In the UK the TV series, partly due to its foreignness as both fairy tale and for the unfamiliarity of its German production, was "indelibly carved on the psyches" as "one of the most frightening things ever shown on children's television". Tim Worthington describes the film as:

"Closer to a nightmare than a fairytale, it looked like an abstract expressionist film that might otherwise only have been seen late at night on BBC2 ...the overt political undertones ...seemed like light relief next to the alarming shrieking light-flashing interludes ...Frightening enough to traumatise some and visually arresting enough to fascinate others ...this was a mind-bending experience indeed.

The release of the film on home video spurred renewed interest. A Radio Times readers' poll in 2004 voted this programme the 20th spookiest TV show ever.

==Adaptations and remakes==
A spoof of the series was created as a sketch in the last season of The Fast Show (1997), entitled, Ton Singingen Ringingen Bingingen Plingingen Tingingen Plinkingen Plonkingen Boinging Triee.

A live stage adaptation of the DEFA film has run at the Boulevard Theater in Dresden since 2013.

In 2016, director Wolfgang Eißler filmed the fairy tale again, this time with Hamburg actress Jytte-Merle Böhrnsen in the lead role of the princess. Christel Bodenstein, the princess from the original DEFA fairy tale film, appears in the role of a herbalist.

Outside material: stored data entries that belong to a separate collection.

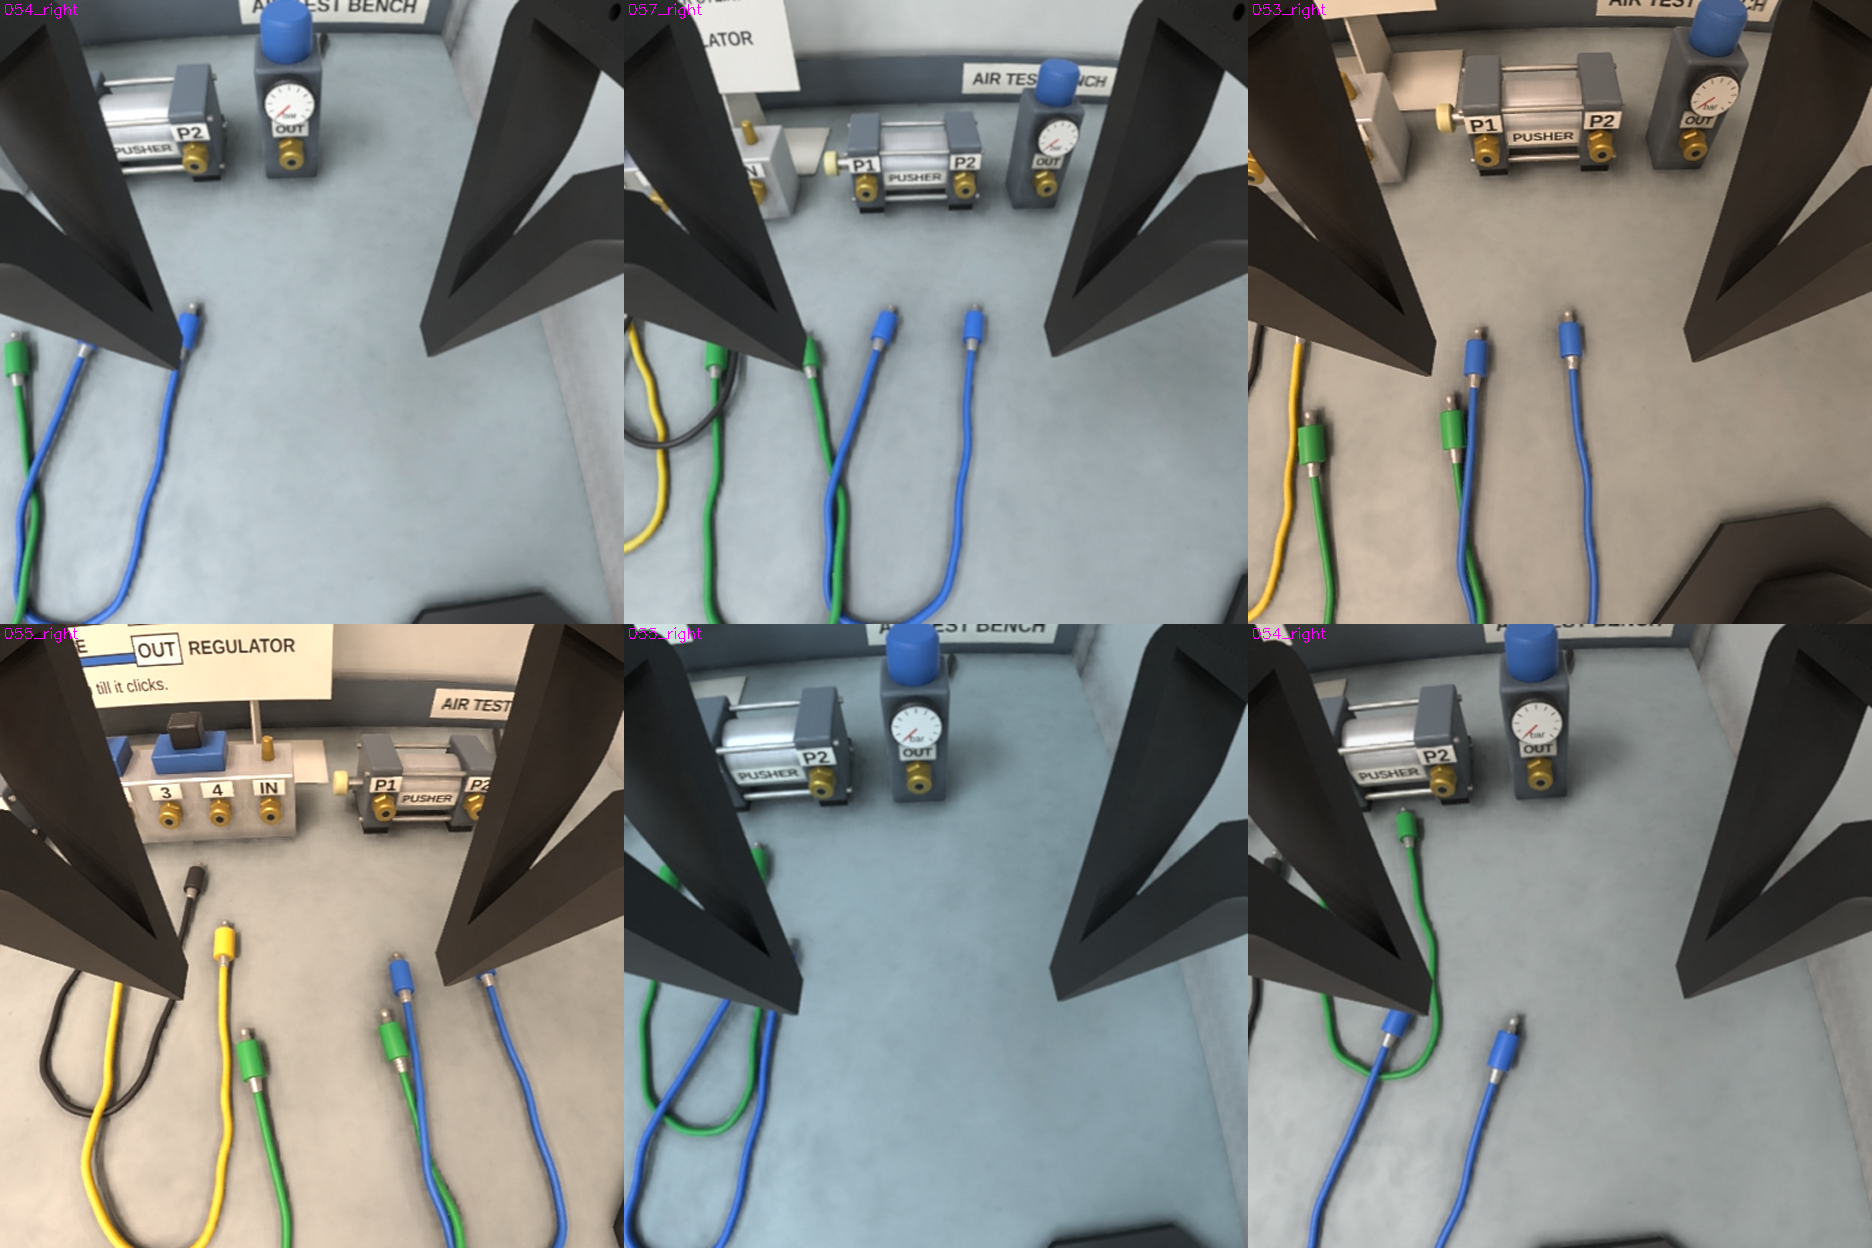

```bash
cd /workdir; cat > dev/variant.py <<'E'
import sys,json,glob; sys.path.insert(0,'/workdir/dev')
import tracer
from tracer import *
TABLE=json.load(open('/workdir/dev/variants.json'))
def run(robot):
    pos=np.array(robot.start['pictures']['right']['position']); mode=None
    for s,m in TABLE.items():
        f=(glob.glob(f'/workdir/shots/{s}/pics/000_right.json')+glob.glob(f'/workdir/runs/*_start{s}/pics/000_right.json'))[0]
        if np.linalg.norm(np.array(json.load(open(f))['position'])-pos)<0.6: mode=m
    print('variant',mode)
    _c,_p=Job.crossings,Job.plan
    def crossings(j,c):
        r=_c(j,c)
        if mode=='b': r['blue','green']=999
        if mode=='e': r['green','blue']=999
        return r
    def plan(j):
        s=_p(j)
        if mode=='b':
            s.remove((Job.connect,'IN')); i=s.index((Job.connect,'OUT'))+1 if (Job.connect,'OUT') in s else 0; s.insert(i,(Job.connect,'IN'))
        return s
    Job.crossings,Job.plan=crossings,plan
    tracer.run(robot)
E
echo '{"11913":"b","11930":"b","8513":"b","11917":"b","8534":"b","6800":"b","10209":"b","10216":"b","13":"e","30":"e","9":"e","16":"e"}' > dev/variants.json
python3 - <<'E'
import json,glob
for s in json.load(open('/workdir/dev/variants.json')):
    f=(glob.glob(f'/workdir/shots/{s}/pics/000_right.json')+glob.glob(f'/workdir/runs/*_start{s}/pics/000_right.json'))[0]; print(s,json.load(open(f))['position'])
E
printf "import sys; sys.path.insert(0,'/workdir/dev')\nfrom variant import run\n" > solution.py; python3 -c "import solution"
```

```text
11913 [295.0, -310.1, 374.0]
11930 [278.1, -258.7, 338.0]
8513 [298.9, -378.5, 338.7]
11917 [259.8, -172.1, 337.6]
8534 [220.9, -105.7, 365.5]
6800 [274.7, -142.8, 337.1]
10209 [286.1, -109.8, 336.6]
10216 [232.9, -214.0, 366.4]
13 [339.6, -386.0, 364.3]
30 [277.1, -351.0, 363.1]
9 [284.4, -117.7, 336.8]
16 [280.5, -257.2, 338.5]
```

==Other works inspired by the film==
In 2006, a wind-powered sound sculpture titled Singing Ringing Tree, named after the film, was erected in the landscape of the Pennine hill range overlooking Burnley, in Lancashire, England. It resembles a windswept tree. In March 2017, a second Singing Ringing Tree was set on the outskirts of Austin, Texas in the United States in the rural area of a small town called Manor.

== Legacy ==
Comedy podcast RiffTrax (Michael J. Nelson, Bill Corbett and Kevin Murphy) recorded and released a mocking riff of the film in 2026.